- Rougon Location of Rougon in Louisiana
- Coordinates: 30°36′03″N 91°23′50″W﻿ / ﻿30.60083°N 91.39722°W
- Country: United States
- State: Louisiana
- Parish: Pointe Coupee
- Elevation: 9.1 m (30 ft)
- Time zone: UTC-6 (CST)
- • Summer (DST): UTC-5 (CDT)
- ZIP code: 70773
- Area code: 225
- GNIS feature ID: 555842
- FIPS code: 22-66340

= Rougon, Louisiana =

Unincorporated community in Louisiana

Rougon, (pronounced Rue Gahn) is an unincorporated community in southeastern Pointe Coupee Parish, Louisiana United States.
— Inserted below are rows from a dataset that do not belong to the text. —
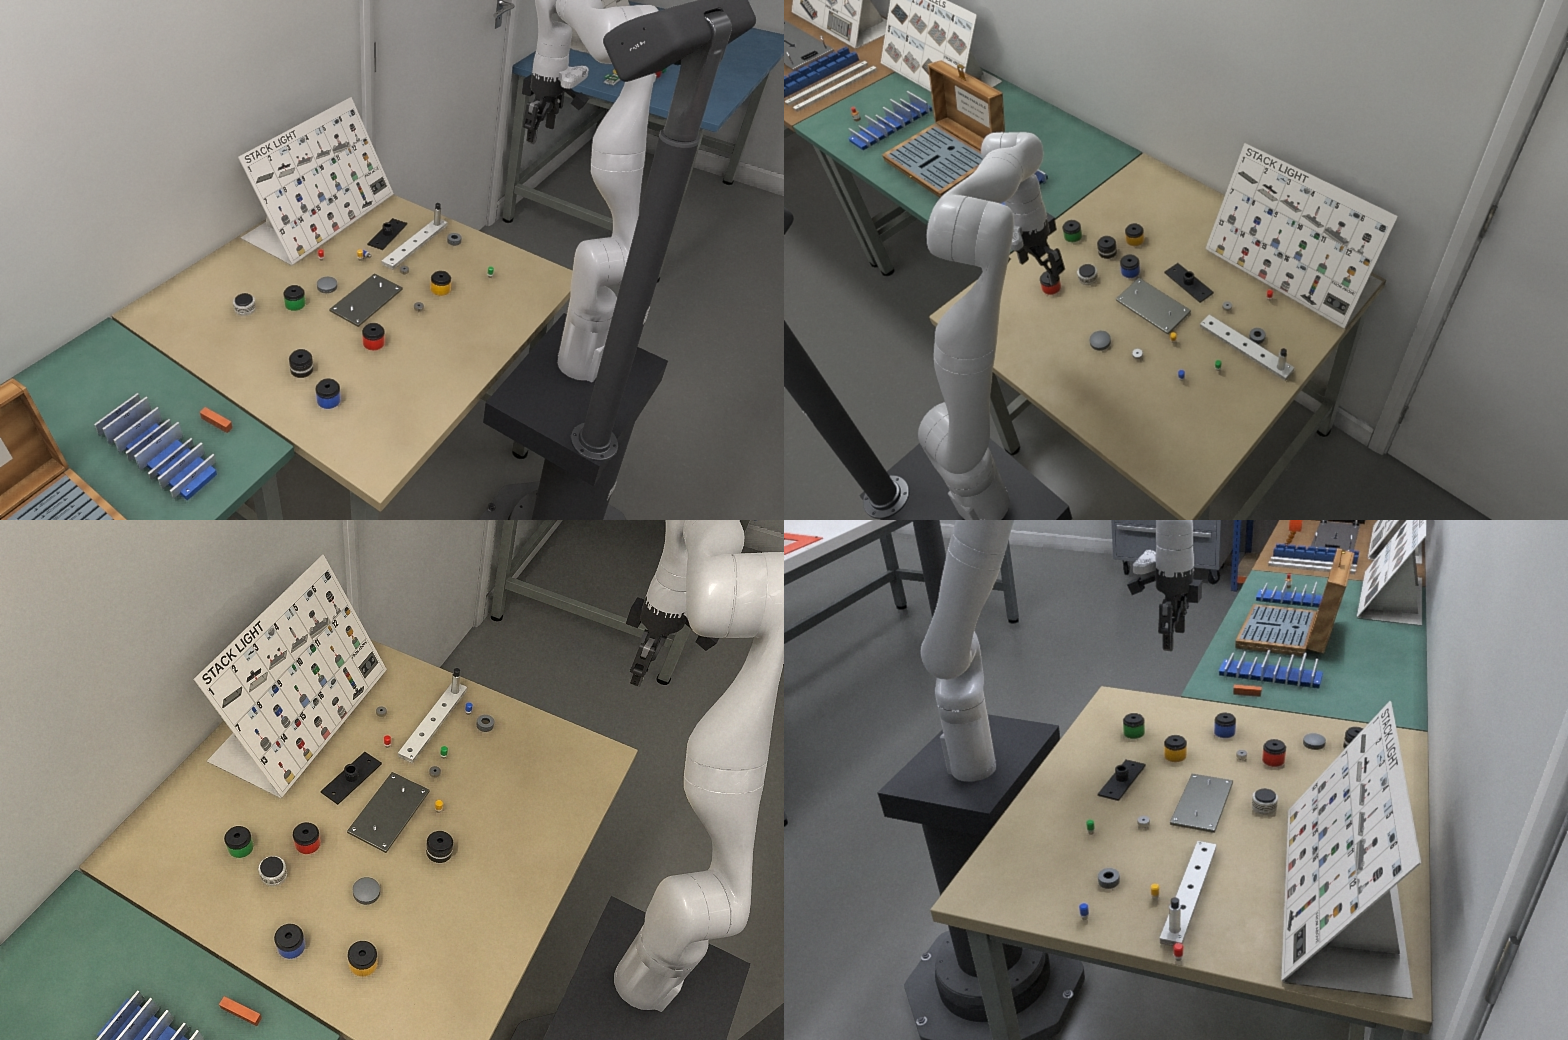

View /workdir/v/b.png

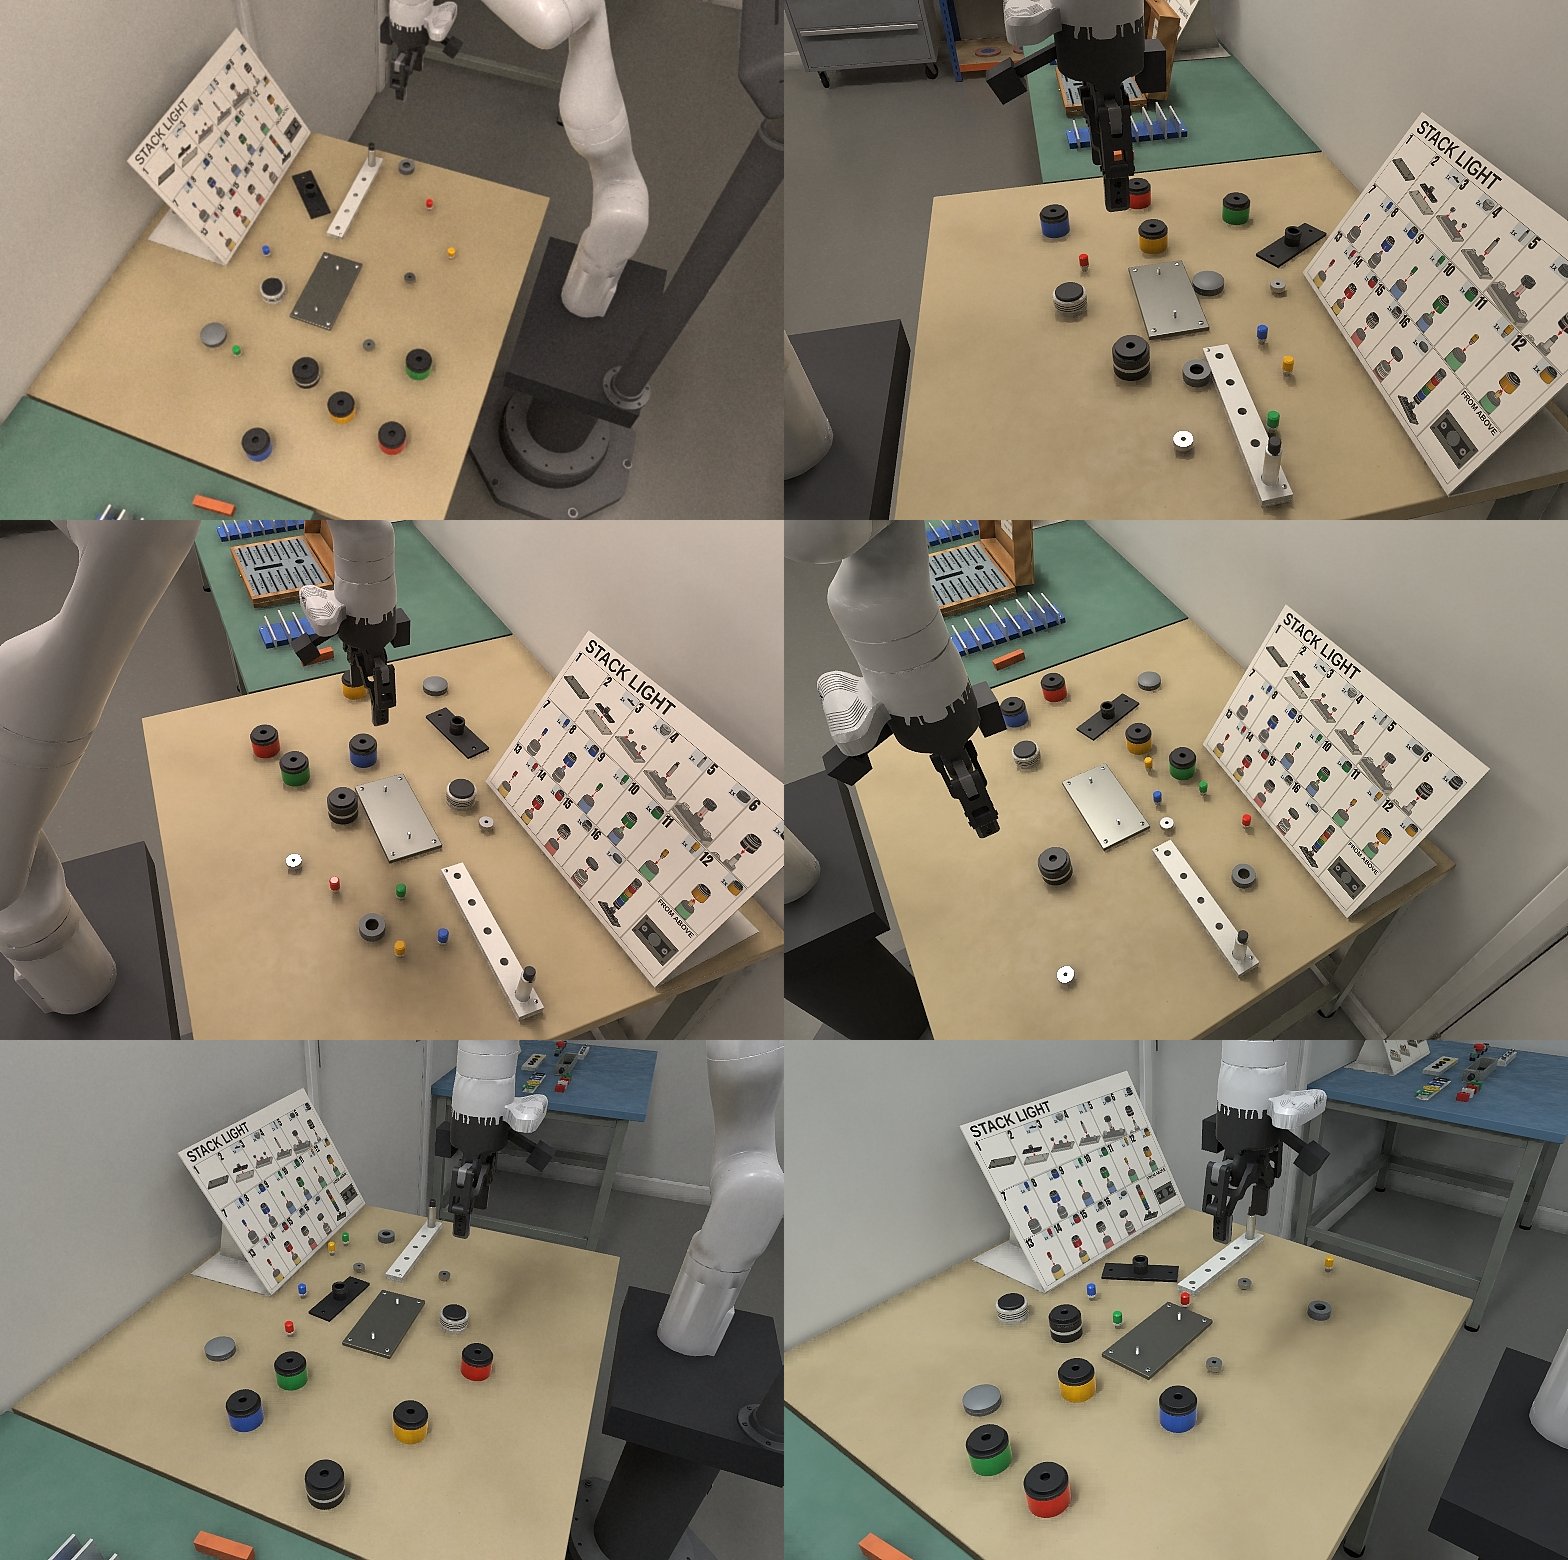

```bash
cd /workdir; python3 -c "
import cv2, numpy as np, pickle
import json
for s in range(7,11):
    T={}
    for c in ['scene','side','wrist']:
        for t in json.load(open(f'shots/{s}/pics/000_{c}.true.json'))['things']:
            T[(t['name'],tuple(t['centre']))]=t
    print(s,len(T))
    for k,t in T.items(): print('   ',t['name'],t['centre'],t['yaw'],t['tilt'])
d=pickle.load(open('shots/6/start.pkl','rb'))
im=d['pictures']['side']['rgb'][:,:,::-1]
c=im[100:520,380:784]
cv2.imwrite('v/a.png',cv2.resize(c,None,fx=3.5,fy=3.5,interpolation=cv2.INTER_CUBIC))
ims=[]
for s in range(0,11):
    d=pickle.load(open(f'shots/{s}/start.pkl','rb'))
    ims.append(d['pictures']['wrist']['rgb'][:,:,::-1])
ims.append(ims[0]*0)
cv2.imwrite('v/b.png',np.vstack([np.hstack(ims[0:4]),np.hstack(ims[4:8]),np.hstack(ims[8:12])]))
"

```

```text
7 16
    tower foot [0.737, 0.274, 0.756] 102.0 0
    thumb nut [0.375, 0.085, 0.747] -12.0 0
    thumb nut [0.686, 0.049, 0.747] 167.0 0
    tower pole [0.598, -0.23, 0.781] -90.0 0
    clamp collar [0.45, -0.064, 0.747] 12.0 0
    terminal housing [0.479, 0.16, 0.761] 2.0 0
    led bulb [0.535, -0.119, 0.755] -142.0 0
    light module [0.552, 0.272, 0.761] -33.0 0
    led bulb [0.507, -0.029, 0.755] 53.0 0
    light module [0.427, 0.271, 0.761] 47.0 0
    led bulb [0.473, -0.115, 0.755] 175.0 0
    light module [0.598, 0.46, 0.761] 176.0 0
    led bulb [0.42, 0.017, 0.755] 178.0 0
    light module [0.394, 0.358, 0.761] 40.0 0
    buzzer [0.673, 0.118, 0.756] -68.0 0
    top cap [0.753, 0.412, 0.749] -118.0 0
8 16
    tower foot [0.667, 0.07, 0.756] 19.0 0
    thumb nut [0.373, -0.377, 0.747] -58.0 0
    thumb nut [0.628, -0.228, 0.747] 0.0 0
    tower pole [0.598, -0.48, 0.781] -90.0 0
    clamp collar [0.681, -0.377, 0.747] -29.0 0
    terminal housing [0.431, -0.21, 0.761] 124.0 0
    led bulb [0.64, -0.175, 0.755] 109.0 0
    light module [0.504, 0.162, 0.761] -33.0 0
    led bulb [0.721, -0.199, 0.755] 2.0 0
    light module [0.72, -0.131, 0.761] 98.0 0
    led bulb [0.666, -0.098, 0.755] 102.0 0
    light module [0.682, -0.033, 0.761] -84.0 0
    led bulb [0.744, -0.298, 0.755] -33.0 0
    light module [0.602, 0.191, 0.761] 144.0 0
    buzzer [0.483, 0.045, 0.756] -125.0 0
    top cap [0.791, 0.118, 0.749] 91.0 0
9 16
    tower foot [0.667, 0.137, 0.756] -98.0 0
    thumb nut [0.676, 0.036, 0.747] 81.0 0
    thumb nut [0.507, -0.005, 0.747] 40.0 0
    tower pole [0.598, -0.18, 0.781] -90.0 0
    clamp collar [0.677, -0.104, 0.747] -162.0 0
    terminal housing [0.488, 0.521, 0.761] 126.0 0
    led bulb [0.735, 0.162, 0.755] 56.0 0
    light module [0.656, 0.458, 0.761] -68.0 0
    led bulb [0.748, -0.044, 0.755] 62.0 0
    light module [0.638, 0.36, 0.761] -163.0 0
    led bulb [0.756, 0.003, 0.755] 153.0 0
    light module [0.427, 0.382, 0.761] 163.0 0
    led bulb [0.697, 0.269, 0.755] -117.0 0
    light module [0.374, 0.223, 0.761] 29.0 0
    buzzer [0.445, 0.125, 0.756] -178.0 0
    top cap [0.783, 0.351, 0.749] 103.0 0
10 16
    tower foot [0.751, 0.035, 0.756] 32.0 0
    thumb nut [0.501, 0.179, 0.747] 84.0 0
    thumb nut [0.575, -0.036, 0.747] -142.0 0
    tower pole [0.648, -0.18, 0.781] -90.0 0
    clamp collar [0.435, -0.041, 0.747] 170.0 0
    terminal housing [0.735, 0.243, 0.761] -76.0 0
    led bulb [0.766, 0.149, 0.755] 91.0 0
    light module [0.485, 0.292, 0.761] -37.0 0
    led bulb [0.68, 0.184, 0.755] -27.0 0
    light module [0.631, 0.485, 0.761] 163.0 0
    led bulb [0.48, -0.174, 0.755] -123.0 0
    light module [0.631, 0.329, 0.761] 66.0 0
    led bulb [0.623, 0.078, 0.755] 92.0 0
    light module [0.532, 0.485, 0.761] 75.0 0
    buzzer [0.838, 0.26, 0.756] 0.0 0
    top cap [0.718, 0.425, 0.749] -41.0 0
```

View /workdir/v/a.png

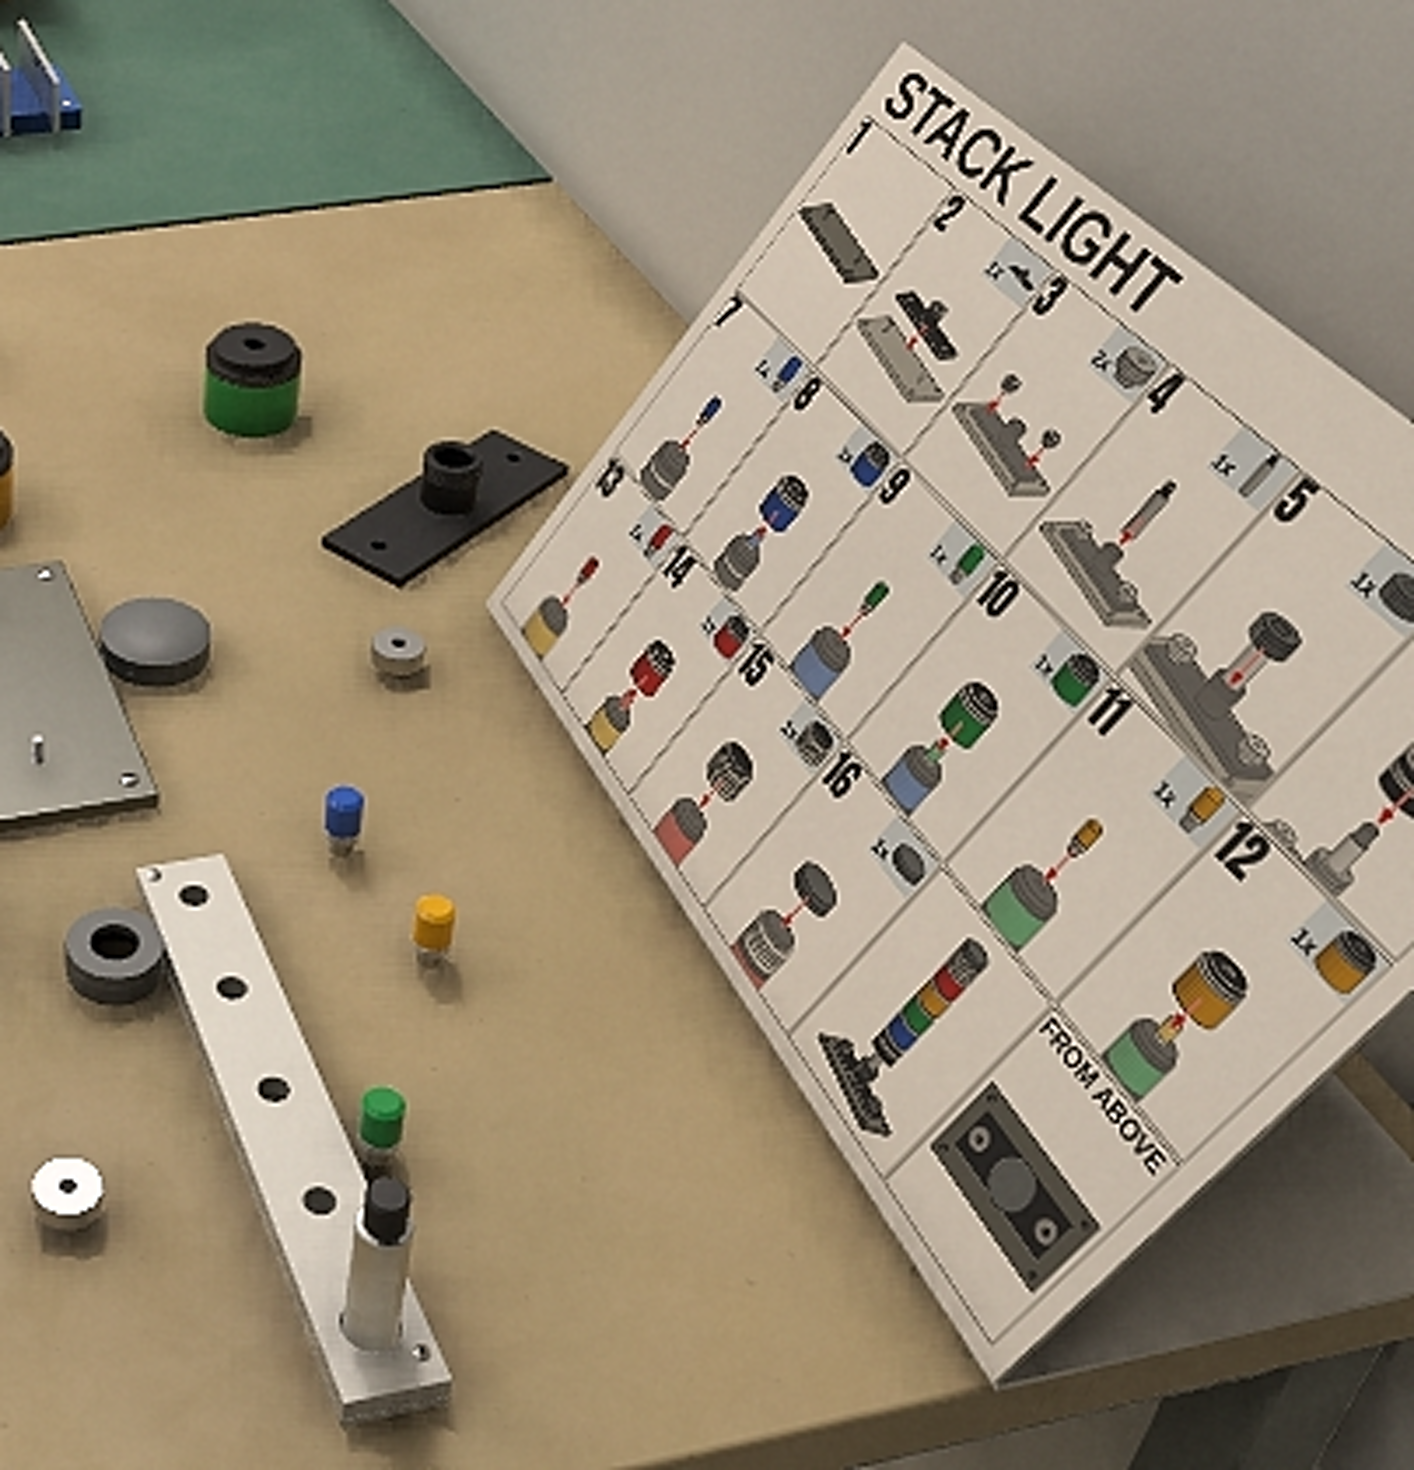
The area is home to several plantation houses.

==History==
The community was formerly home to the now defunct P. V. Rougon store built in 1881.

==Geography==
There are no officially designated boundaries to the village, but the area is more or less bounded by Louisiana Highway 414 on the northern edge of the area, LA-983 on the western edge, a set of railroad tracks on the eastern edge, and southern Pointe Coupee Parish border on the southern edge. The zip code assigned to this area is 70773.

===Major Roadways===
- Louisiana Highway 983
- Louisiana Highway 416

==Education==
There is one school in the area, Rougon Elementary School (formerly Rougon High School).